Disease-specific targeting with specific expression: The linker can be designed to contain a cleavage site for a protease expressed by a specific pathogen, allowing the fusion protein to be activated upon encountering that specific pathogen.
Intracellular targeting: In addition to the extracellular space, the targeting/activation site of the in vivo cleavable linker can also be located inside the cell. For example, by utilizing proteases active in the endoplasmic reticulum or lysosomes, such as furin or cathepsin B, the fusion protein can be cleaved at a specific location after entering the cell, releasing the active protein domain.

Linker affects PK of fusion protein
Bifunctional fusion proteins have a much more complex PK/PD profile because their distribution is influenced by two distinct domains/binding sites. Linker insertion may alter the receptor binding affinity of each protein domain, potentially affecting the in vivo disposition of the fusion protein and increasing the complexity of PK studies.

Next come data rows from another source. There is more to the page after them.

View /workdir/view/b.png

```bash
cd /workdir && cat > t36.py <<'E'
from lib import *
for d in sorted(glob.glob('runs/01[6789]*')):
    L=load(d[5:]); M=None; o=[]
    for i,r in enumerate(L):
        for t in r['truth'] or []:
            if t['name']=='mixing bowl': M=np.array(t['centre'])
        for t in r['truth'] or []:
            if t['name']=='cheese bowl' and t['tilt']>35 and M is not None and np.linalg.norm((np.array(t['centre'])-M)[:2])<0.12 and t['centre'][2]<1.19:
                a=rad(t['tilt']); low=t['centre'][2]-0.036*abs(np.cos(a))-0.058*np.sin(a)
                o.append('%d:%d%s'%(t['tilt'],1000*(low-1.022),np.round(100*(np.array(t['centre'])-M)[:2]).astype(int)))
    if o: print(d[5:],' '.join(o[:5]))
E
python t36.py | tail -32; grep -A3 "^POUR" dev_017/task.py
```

The relative binding affinity of each protein domain to its receptor (which can vary with different linkers ) can affect the half-life of the fusion protein.

Summarize
Linkers primarily include flexible linkers, rigid linkers, and in vivo cleavable linkers. Optimal linkers can offer numerous advantages for fusion protein production, including improved structural stability, enhanced bioactivity, increased expression levels, altered PK profiles, and in vivo targeting of fusion proteins. With the rapid advancements in protein science and biotechnology, linker design in fusion proteins has become more important than ever. As future biomedical research deepens its understanding of structure, conformation, and function, the incorporation of linkers will greatly facilitate the construction of stable and bioactive recombinant fusion proteins for drug delivery applications.